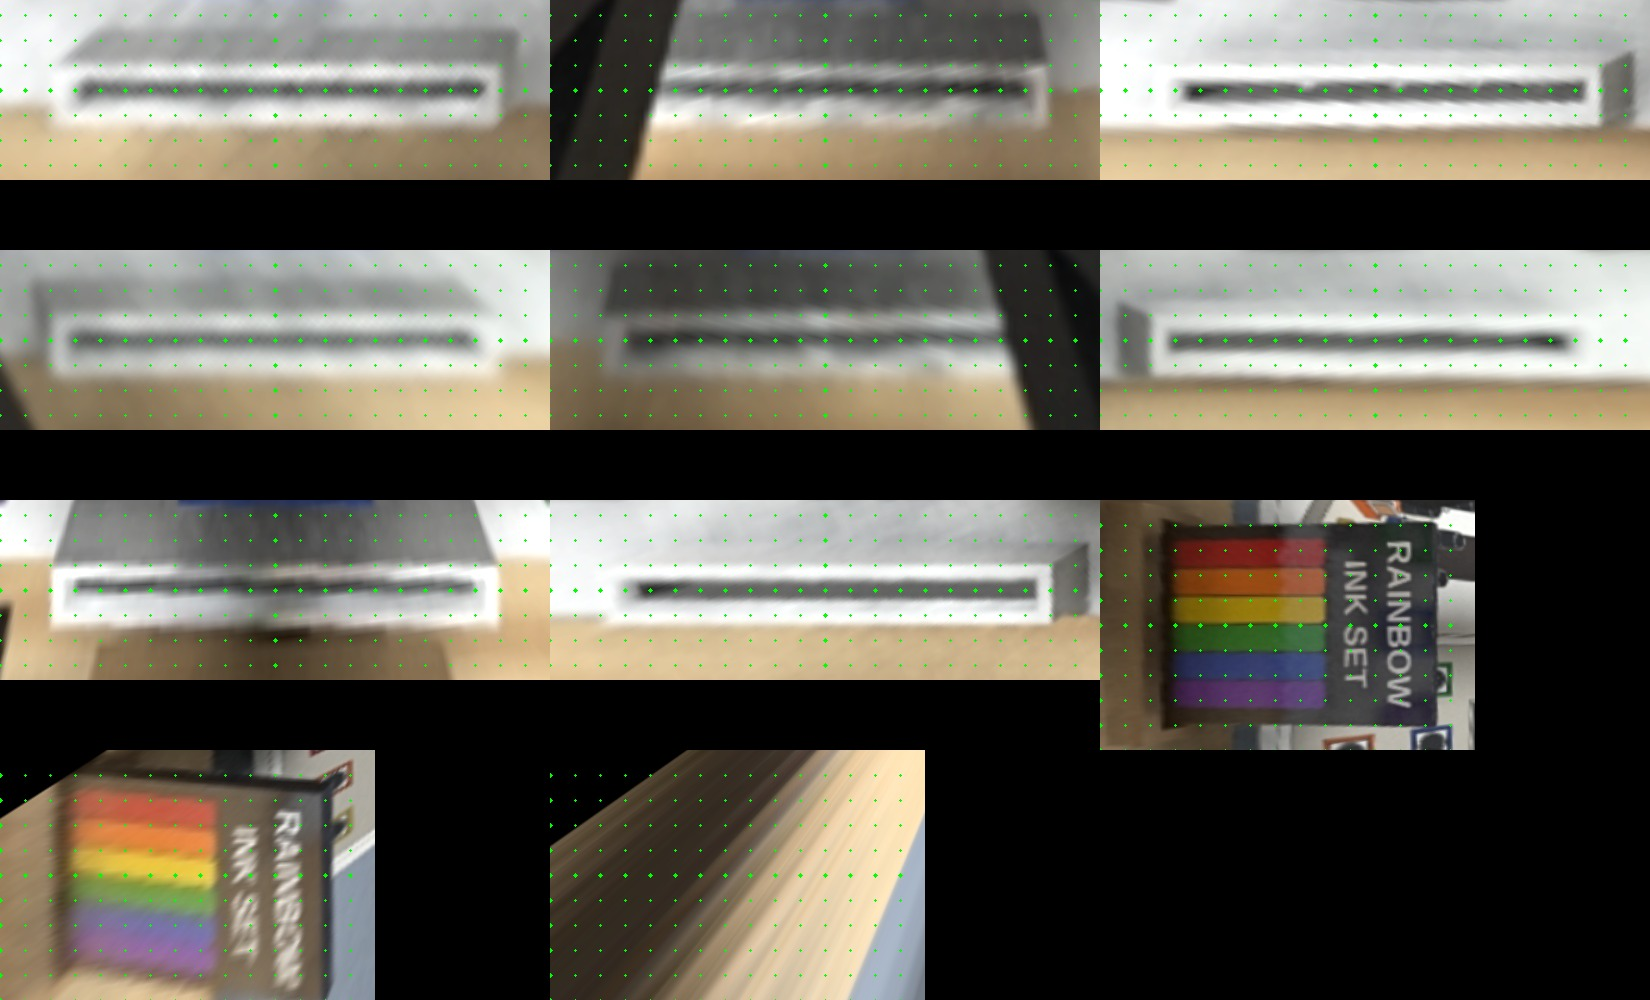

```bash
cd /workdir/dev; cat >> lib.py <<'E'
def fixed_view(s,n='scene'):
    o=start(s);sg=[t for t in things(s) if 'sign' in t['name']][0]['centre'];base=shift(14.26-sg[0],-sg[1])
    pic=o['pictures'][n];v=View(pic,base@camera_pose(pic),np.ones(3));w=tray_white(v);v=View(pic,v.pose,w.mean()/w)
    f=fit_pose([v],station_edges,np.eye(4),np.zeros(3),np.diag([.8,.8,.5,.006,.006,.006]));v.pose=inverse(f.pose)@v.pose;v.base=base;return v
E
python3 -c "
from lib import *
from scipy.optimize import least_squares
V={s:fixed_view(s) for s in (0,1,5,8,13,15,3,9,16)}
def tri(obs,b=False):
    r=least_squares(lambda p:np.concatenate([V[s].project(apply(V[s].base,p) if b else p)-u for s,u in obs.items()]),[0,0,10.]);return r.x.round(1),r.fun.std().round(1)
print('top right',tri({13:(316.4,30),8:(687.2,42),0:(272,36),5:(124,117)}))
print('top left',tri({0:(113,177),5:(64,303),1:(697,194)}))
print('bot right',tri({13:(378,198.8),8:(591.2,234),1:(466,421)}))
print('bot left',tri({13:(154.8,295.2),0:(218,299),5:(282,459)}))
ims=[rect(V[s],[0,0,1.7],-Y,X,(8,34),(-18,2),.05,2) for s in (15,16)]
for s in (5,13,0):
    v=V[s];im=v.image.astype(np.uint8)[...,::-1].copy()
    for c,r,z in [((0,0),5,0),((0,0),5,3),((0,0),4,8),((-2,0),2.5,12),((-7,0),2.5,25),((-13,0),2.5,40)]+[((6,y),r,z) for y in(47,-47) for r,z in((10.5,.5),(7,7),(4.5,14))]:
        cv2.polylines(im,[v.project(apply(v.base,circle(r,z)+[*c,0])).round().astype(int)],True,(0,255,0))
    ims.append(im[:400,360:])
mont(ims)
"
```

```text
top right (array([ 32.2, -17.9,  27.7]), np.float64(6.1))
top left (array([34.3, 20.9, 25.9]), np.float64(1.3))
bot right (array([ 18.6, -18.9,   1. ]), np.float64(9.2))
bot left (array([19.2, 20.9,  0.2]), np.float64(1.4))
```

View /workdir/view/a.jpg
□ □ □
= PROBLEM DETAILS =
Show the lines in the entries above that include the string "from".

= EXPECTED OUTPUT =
from lib import *
from scipy.optimize import least_squares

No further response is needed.